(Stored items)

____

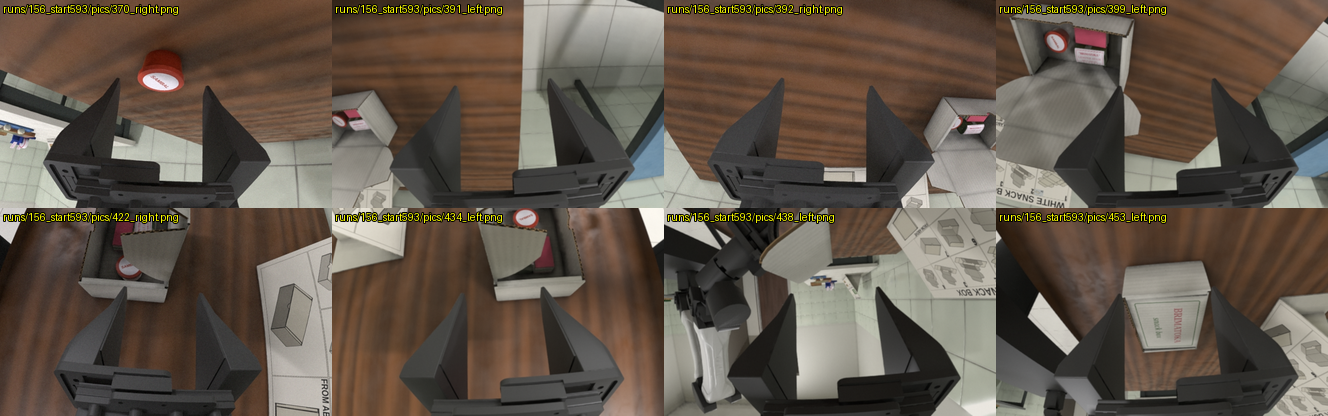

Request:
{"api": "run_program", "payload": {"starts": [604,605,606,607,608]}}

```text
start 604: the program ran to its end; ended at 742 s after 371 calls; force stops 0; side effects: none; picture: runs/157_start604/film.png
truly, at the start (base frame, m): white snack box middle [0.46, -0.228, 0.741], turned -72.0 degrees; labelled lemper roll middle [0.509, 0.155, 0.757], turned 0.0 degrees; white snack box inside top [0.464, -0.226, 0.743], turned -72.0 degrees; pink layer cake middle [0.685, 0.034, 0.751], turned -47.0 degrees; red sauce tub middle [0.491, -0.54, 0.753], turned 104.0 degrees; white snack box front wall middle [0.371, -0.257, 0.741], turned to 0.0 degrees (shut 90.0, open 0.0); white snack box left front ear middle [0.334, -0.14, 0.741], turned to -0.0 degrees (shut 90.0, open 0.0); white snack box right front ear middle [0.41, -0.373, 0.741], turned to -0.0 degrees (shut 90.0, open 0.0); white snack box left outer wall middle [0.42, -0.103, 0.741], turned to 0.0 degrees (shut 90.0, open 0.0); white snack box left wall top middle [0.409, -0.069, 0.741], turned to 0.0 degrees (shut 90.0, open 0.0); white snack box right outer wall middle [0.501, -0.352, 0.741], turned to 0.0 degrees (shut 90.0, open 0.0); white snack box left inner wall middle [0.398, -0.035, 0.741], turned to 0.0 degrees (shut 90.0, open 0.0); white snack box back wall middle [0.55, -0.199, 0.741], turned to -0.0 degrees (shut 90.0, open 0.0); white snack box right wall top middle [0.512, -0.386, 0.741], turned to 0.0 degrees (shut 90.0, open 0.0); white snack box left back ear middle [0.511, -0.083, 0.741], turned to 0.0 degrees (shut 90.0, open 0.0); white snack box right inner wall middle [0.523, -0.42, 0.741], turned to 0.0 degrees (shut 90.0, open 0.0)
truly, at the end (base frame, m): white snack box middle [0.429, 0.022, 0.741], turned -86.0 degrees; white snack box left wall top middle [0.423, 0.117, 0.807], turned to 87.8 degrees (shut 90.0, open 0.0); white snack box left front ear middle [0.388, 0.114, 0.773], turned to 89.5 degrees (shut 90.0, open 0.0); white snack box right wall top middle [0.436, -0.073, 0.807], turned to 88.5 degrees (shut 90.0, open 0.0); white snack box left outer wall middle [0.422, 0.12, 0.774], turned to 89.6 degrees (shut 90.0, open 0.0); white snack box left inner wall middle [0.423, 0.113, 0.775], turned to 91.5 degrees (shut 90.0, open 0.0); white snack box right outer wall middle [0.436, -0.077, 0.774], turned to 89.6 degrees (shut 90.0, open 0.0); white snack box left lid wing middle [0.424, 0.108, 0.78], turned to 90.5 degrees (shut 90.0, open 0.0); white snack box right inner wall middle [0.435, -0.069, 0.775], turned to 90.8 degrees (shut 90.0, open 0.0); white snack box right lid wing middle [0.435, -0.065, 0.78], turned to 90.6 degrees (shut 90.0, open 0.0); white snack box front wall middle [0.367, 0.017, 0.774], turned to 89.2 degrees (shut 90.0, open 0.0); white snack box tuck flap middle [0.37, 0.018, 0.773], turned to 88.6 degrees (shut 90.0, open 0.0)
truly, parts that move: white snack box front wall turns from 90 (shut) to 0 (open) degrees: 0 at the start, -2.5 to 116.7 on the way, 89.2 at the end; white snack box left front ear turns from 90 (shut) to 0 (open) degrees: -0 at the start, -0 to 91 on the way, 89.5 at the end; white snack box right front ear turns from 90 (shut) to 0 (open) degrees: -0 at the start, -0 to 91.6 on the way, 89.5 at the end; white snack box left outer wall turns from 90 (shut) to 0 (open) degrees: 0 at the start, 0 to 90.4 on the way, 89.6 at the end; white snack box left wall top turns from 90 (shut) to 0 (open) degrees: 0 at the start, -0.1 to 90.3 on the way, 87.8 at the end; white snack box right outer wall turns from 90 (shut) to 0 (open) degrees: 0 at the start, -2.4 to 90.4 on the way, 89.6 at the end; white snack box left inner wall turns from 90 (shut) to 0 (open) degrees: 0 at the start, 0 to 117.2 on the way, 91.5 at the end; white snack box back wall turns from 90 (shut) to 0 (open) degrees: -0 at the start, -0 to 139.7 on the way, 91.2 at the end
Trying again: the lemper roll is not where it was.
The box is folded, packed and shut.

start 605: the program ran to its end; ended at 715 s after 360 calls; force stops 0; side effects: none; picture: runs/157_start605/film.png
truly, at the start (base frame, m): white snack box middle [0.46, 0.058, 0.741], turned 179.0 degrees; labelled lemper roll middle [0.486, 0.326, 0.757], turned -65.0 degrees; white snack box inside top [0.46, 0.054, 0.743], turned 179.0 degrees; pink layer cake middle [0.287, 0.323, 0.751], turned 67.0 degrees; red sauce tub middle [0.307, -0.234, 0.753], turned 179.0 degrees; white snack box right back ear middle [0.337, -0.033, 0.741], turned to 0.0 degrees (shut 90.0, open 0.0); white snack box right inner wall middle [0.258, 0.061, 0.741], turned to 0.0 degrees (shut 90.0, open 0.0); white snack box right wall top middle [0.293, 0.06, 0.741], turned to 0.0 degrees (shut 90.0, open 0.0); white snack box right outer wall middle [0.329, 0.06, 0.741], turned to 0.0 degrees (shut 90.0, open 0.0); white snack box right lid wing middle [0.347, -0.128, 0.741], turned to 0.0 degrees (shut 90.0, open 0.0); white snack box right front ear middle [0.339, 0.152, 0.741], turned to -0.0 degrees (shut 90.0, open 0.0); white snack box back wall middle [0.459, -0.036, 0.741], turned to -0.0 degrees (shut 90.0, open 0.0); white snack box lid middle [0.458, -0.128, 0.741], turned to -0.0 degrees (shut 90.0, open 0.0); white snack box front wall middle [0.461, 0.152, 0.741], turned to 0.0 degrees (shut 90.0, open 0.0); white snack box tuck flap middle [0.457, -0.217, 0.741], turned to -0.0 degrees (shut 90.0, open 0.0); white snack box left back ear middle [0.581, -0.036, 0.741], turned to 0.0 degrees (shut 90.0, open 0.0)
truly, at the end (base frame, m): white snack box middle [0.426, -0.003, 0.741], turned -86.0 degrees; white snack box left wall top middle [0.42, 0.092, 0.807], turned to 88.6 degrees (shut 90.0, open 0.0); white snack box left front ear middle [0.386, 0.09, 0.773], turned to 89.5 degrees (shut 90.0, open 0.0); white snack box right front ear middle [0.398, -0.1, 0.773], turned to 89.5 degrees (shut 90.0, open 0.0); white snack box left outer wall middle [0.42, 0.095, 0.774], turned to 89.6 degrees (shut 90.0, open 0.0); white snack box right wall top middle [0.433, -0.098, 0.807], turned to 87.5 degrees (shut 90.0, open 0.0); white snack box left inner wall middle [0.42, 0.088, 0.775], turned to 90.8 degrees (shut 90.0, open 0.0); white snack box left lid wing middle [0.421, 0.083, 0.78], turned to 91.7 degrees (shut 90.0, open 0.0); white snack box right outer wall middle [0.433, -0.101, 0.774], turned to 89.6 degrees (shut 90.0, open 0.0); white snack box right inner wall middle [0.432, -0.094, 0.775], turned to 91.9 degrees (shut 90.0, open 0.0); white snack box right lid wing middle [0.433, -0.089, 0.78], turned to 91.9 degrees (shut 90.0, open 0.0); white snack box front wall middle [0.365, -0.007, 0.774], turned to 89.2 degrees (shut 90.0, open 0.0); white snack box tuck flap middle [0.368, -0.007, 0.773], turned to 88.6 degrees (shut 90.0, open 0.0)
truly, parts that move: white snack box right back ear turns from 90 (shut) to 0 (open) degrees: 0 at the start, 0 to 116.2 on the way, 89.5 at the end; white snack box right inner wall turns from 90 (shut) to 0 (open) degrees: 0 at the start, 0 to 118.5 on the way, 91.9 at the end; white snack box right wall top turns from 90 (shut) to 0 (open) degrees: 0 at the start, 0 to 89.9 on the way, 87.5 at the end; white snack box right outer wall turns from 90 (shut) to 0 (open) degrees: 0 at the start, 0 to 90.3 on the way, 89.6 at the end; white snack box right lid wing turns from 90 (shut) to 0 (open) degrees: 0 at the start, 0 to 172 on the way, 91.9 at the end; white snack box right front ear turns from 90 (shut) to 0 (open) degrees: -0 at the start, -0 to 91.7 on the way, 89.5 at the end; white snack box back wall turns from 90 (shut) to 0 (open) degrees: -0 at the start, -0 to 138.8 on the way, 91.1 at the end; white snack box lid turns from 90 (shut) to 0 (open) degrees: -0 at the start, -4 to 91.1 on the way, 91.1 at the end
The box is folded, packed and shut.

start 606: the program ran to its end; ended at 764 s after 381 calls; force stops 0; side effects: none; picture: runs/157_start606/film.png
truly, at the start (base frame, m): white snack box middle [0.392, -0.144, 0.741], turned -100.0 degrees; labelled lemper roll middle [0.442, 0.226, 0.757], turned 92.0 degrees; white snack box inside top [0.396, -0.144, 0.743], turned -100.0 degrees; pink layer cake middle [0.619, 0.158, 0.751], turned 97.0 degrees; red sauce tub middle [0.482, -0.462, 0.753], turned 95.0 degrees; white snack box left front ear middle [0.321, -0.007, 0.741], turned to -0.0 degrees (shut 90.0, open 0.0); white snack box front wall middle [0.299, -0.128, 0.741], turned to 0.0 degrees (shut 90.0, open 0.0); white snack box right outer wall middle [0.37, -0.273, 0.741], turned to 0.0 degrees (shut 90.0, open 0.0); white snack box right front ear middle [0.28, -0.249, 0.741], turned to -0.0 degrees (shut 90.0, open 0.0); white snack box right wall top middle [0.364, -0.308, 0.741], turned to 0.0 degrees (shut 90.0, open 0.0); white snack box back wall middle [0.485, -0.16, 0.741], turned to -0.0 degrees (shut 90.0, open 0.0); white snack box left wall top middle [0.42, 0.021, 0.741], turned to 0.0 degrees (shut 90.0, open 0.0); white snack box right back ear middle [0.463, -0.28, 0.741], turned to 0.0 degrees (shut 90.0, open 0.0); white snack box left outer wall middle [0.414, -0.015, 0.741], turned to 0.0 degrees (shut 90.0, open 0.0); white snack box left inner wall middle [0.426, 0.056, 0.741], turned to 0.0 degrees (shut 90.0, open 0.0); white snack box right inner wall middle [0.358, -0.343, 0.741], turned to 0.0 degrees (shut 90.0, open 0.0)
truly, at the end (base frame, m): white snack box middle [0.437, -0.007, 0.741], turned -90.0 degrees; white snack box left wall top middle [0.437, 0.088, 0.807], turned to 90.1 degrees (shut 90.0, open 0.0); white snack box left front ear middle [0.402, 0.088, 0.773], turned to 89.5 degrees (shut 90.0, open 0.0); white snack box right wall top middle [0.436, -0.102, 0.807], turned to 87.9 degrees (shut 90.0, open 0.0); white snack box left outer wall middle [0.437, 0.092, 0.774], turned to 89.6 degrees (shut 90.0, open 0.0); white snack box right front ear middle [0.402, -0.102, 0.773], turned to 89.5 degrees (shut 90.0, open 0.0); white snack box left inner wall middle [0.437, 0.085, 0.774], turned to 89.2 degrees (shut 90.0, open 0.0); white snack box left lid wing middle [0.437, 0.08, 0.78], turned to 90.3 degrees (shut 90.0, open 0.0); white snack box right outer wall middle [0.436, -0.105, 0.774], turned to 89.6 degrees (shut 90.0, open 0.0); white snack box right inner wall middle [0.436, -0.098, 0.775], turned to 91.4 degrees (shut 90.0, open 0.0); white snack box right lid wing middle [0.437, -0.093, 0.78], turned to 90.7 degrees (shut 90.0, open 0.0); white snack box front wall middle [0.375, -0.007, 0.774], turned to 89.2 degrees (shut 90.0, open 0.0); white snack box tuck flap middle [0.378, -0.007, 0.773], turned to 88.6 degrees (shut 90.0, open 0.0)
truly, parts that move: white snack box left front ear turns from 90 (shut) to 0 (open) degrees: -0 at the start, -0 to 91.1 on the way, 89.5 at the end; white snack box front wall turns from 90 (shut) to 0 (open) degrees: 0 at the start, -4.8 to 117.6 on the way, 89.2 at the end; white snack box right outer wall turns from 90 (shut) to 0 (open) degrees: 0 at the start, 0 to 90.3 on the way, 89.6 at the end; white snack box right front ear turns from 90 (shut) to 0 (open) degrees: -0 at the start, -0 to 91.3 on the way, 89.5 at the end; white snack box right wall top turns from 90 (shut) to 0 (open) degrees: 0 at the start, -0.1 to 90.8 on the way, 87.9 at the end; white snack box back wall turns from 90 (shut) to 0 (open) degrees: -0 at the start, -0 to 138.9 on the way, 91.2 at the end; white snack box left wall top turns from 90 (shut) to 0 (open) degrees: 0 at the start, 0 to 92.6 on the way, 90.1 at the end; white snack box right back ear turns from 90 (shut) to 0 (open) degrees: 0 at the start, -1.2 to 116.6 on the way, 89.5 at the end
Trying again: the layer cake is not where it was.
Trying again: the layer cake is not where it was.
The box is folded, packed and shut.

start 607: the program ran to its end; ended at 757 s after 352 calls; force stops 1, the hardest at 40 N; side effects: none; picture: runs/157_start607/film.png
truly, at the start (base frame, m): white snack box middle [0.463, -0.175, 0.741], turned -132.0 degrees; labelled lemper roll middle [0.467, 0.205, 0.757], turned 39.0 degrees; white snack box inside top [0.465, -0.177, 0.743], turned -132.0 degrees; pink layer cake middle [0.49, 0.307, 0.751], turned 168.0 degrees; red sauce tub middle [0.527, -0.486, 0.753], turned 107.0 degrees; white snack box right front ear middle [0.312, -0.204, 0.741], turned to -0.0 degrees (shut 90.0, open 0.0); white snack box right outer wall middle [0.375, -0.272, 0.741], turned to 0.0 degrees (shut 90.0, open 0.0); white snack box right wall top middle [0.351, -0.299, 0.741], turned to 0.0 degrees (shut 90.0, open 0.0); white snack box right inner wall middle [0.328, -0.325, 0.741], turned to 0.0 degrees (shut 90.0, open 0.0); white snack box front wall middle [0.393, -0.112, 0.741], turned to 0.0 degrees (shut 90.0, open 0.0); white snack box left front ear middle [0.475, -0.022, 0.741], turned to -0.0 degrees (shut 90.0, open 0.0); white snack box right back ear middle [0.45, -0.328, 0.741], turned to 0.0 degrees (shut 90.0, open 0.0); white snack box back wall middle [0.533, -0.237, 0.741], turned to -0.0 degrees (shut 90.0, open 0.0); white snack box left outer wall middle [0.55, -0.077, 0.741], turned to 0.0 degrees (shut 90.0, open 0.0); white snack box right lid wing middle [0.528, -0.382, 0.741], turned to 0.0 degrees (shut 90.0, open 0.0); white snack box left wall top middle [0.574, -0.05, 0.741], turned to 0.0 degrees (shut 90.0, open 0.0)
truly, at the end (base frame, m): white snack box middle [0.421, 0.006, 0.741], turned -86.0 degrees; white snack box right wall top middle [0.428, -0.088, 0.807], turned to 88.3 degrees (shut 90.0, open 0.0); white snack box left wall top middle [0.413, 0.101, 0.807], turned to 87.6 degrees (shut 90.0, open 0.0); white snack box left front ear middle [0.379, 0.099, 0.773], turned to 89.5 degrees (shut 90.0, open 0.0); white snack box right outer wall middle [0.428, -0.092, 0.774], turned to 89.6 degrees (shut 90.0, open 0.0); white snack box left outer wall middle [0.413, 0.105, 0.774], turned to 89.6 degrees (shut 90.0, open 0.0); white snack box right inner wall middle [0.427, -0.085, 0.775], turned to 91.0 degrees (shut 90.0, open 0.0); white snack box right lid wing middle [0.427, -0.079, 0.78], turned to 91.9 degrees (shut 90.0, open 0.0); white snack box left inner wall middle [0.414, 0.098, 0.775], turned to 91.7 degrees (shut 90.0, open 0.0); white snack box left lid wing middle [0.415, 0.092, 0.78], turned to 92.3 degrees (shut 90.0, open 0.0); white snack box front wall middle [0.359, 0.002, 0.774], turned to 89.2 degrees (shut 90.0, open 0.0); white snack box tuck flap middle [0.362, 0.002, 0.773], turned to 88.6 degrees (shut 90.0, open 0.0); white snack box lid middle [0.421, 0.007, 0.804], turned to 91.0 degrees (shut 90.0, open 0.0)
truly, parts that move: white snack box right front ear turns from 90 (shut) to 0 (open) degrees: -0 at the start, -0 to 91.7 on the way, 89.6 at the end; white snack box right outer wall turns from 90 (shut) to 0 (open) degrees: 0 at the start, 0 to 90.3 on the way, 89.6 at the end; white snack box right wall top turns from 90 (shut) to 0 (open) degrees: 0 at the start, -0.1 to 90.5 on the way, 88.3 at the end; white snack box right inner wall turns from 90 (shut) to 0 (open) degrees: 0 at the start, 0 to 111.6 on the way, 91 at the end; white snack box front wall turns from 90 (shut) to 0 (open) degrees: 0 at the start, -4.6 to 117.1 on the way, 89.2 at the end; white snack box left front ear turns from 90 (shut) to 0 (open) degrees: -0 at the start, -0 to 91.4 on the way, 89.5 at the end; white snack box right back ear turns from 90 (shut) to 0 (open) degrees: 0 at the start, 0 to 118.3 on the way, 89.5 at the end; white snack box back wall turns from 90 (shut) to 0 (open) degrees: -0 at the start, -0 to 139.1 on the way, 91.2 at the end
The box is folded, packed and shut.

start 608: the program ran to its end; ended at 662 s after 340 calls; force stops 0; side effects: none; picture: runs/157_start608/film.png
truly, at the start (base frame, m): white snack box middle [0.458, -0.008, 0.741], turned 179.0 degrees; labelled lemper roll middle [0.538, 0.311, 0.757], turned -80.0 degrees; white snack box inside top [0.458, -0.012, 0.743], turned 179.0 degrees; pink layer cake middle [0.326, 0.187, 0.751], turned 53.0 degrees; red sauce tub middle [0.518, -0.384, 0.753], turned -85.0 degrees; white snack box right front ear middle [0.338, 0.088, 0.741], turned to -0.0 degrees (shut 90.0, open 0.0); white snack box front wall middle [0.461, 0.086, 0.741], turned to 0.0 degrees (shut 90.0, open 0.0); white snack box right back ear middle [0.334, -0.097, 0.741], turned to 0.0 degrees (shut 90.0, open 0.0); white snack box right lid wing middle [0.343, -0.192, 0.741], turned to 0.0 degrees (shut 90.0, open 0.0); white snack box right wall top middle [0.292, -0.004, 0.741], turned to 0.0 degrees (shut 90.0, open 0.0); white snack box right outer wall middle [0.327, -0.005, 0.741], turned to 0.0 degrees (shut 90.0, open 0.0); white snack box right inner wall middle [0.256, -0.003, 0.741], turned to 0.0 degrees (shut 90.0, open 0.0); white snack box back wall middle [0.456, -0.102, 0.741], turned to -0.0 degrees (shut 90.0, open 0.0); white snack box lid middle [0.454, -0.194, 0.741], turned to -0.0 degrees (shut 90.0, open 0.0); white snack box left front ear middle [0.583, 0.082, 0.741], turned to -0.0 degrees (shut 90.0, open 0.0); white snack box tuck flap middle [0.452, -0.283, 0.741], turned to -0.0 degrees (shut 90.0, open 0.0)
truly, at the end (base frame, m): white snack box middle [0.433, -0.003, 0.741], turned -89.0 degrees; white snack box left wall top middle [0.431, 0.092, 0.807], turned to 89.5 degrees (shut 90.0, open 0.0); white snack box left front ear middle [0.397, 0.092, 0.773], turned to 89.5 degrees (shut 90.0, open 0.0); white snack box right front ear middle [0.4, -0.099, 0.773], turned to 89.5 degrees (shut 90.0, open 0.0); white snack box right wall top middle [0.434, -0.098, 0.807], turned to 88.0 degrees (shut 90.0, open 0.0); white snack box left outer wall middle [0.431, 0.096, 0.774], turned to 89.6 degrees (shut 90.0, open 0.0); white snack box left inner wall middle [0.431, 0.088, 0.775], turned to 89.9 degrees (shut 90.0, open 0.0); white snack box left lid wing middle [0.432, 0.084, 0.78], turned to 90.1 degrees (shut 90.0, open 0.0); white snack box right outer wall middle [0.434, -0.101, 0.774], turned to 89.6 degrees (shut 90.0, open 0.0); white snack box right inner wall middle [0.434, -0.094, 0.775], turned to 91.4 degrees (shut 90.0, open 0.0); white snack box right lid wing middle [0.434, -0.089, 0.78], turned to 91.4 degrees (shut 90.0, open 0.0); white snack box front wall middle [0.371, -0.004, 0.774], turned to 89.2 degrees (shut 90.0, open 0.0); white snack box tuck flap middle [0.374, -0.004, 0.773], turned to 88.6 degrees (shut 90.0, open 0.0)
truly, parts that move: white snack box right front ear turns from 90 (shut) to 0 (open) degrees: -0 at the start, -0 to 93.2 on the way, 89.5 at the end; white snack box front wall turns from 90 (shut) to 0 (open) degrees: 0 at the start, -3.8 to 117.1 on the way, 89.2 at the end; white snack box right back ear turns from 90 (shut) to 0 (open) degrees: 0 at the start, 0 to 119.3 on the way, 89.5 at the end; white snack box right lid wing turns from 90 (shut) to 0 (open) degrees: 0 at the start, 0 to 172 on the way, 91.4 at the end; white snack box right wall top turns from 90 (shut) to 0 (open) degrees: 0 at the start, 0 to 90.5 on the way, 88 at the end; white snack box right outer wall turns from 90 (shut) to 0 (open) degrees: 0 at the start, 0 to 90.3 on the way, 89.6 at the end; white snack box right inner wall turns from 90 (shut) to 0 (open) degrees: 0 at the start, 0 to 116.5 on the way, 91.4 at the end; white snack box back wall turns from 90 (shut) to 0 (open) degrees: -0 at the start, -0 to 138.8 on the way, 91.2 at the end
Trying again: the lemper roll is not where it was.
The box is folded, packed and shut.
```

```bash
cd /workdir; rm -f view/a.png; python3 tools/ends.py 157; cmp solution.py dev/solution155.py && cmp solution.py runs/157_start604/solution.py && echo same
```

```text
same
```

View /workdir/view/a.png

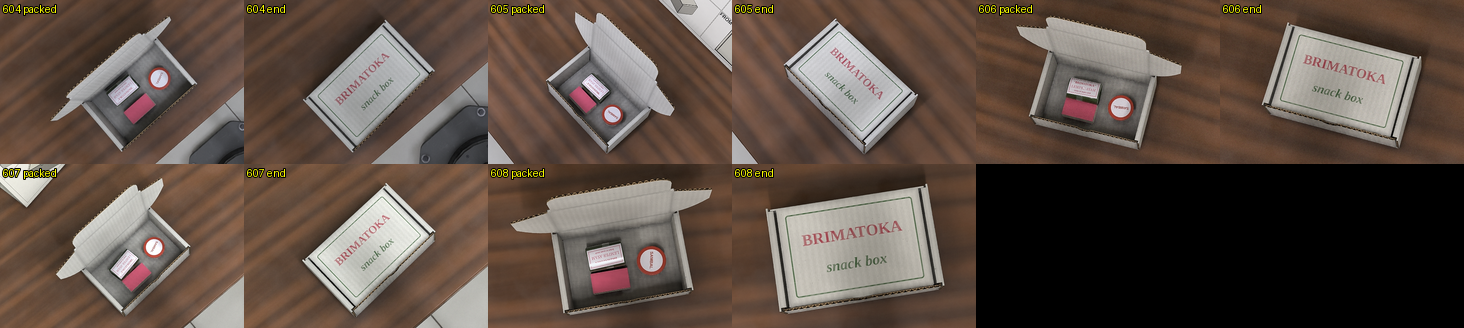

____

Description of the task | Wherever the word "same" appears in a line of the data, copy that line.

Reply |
cd /workdir; rm -f view/a.png; python3 tools/ends.py 157; cmp solution.py dev/solution155.py && cmp solution.py runs/157_start604/solution.py && echo same
same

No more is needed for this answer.